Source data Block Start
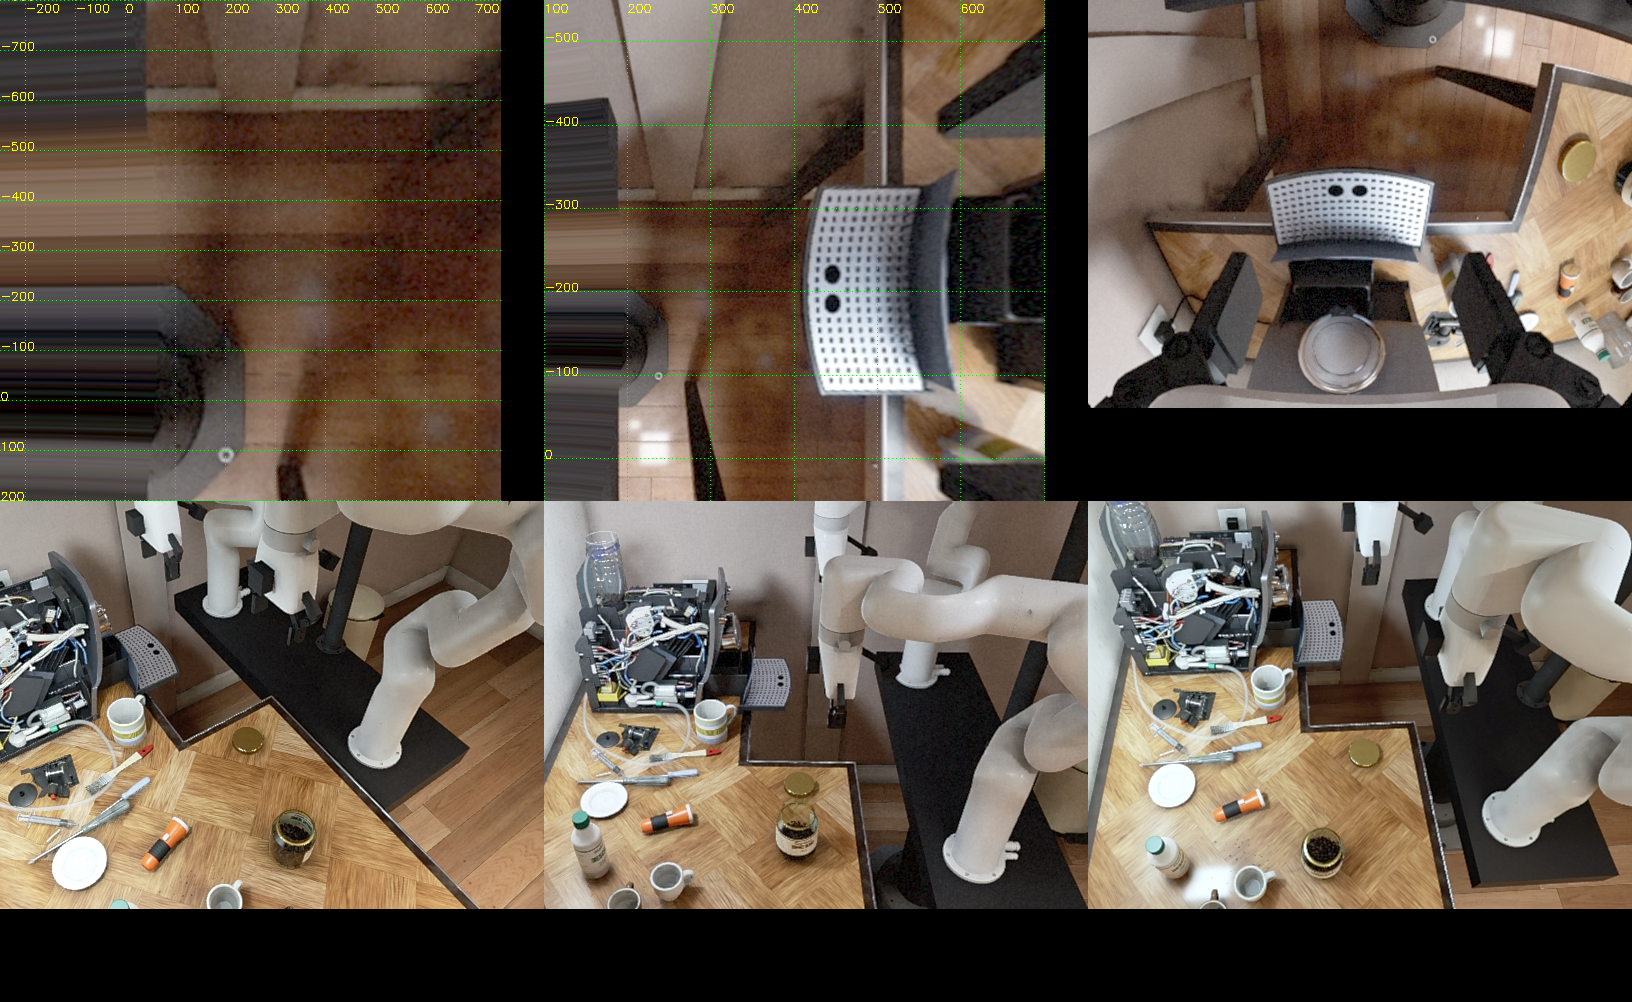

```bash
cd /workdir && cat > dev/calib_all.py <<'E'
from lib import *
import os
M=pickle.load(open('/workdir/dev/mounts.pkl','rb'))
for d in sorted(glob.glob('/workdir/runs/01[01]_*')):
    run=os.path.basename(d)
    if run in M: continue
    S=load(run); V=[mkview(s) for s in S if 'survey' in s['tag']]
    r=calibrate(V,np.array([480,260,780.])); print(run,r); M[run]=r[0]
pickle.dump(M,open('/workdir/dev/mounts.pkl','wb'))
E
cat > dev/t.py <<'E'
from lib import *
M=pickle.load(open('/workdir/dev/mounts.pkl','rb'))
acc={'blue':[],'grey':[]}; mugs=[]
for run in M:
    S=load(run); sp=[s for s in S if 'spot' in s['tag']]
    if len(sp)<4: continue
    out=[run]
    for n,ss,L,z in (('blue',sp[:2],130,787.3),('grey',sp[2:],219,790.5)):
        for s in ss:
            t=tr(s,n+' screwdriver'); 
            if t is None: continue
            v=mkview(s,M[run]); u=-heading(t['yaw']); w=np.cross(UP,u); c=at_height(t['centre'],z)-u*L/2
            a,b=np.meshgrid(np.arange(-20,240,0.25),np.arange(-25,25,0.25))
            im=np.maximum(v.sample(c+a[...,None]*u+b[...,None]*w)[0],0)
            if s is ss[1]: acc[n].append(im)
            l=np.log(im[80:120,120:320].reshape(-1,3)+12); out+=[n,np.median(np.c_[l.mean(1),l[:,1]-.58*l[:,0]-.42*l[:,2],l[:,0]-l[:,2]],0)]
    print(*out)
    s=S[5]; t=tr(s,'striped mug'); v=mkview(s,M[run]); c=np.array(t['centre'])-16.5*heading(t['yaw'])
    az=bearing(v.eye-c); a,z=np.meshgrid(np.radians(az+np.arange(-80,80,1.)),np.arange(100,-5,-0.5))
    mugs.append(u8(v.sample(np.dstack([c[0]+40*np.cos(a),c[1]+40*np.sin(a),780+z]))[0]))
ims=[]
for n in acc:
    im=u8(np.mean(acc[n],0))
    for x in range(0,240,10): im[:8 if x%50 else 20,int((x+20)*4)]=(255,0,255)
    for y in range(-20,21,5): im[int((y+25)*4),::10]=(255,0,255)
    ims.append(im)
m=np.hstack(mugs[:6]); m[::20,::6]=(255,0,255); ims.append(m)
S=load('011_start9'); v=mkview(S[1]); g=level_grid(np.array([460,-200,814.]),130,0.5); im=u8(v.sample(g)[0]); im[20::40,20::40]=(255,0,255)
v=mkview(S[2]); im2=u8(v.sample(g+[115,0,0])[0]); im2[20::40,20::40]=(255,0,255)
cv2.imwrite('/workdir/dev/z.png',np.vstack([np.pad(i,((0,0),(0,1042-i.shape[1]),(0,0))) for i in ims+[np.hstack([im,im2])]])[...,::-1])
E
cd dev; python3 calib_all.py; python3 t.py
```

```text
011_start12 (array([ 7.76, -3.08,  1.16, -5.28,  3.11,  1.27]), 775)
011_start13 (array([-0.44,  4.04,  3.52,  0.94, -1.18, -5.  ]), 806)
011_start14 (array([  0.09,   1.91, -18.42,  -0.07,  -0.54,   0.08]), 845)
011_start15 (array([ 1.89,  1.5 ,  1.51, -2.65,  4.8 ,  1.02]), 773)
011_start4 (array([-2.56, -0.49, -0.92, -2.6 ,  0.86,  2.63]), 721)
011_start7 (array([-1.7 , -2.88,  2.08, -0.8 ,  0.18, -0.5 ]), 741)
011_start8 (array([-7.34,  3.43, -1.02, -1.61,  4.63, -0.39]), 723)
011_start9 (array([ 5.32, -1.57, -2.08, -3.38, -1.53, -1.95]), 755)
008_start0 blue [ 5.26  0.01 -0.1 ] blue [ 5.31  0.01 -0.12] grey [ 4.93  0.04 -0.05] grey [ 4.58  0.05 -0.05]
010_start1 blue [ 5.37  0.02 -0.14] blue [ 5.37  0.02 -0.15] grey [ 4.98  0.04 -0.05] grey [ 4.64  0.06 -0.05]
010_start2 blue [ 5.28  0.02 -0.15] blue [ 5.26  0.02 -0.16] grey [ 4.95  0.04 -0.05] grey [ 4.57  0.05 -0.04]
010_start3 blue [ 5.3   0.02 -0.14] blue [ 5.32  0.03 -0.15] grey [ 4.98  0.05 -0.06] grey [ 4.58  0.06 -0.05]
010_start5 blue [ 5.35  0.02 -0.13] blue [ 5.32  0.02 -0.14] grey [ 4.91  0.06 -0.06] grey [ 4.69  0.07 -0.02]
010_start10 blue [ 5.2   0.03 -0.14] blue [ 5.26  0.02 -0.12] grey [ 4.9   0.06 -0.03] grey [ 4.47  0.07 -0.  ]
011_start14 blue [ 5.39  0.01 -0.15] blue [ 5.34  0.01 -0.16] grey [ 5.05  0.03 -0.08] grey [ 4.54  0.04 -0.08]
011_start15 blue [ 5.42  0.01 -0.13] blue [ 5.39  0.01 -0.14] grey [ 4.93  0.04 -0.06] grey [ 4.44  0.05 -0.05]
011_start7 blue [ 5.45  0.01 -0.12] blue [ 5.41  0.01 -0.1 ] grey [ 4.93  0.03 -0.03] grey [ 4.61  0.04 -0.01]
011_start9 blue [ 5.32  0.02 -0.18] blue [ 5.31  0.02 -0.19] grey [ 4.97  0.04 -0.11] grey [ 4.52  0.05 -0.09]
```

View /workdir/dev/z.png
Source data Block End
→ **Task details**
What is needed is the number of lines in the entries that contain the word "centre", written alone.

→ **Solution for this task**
2